7.4 Exemple 3 – pharmacogénétique pour la prévention des effets indésirables

     

L’essai européen PREPARE [140] a évalué l’intérêt médical d’un panel pharmacogénétique de 12 gènes dans la prévention des effets indésirables médicamenteux. La stratégie évaluée reposait sur le génotypage des patients qui devaient recevoir une première prescription d’un médicament pour lesquels étaient connus un ou des variants génétiques de susceptibilité aux effets indésirables. En fonction du résultat du génotypage (présence ou non d’une interaction gène-médicament) un changement de traitement était envisagé. Le critère de jugement était la survenue d’un effet indésirable cliniquement pertinent au cours du suivi de 12 semaines. Cette stratégie était comparée à la pratique habituelle. Une réduction de la fréquence des effets indésirables a été notée dans la sous-population des patients chez lesquels une interaction gène-médicament était présente 152/725 (21·0%) versus 231/833 (27·7%) (odds ratio [OR] 0·70 [95% CI 0·54–0·91]; p=0·0075). Une réduction a aussi été obtenue sur la totalité des patients de l’étude (porteur ou non d’une interaction gène-médicament) 628/2923 (21·5%) versus 934/3270 (28·6%) (OR 0·70 [95% CI 0·61–0·79]; p <0·0001).
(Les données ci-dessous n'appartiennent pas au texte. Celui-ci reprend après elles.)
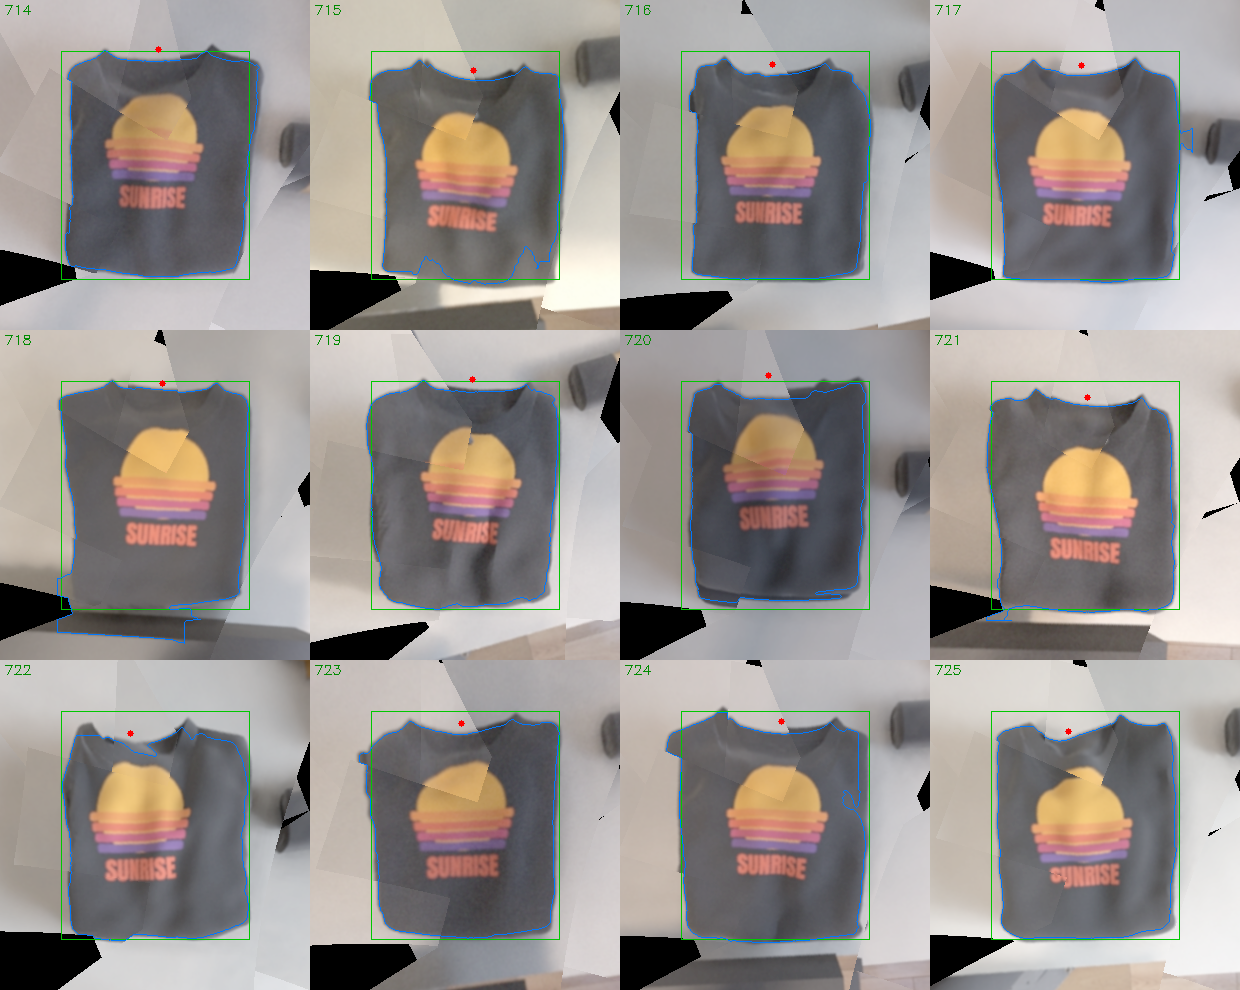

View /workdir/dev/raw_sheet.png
Cependant cet essai ne répond qu’à la moitié de la question. La possibilité d’une perte de bénéfice en switchant pour un autre traitement moins efficace n’est pas documentée. Or il s’agit d’un aspect essentiel de la problématique. Le but n’est pas d’avoir moins d’EI mais bien d’optimiser la balance bénéfice risque. L’aspect bénéfice est donc tout aussi primordial.

Cet aspect n’est pas documenté dans PREPARE et les résultats ne sont vraiment probants, en terme décisionnel, qu’en faisant l’hypothèse que pour les couples considérés toutes les alternatives thérapeutiques sont aussi efficaces les unes que les autres (tous les anticonvulsivants sont équivalents en efficacité, tous les antipsychotiques, tous les hypocholestérolémiants, etc.).

La prise en compte de cette double question impose donc soit la réalisation d’un essai de non-infériorité (comme dans l’essai du clopidogrel par Claassens [134] ) soit la démonstration d’un bénéfice clinique net en supériorité (et non pas en non-infériorité).

L’enjeu d’une évaluation rigoureuse de ces stratégies provient du fait que ces approches peuvent induire une perte de chance pour les patients en privant certains d’entre eux du traitement optimal de leur pathologie alors que le risque d’EI n’invalide pas le bénéfice clinique net chez eux. En effet chaque fois qu’un traitement est placé en tête dans la stratégie thérapeutique, cela a été fait sur la base d’une balance bénéfice risque favorable. Ainsi la possibilité d’EI ne remet pas en cause a priori le bénéfice net du traitement chez un patient particulier lorsque l’on instaure le traitement sauf si l’on est capable d’identifier avec une forte certitude ceux qui ont un surrisque suffisamment important pour contrebalancer le bénéfice. En effet ces tests ne discriminent jamais, sauf exception, en tout ou rien et sont le plus souvent que des marqueurs pronostiques et dans quelques cas des marqueurs prédictifs. Récuser certains patients uniquement sur l’aspect EI conduit à lui prescrire, dans beaucoup de domaines, le traitement précédent que l’on sait inférieur en balance bénéfice risque au traitement récusé, jusqu’à preuve du contraire pour ce patient. Il y a donc a priori une perte de chance induite par cette pratique sauf si un essai de haut de niveau de preuve démontre formellement le bénéfice clinique de cette approche. D’où l’importance de cette évaluation.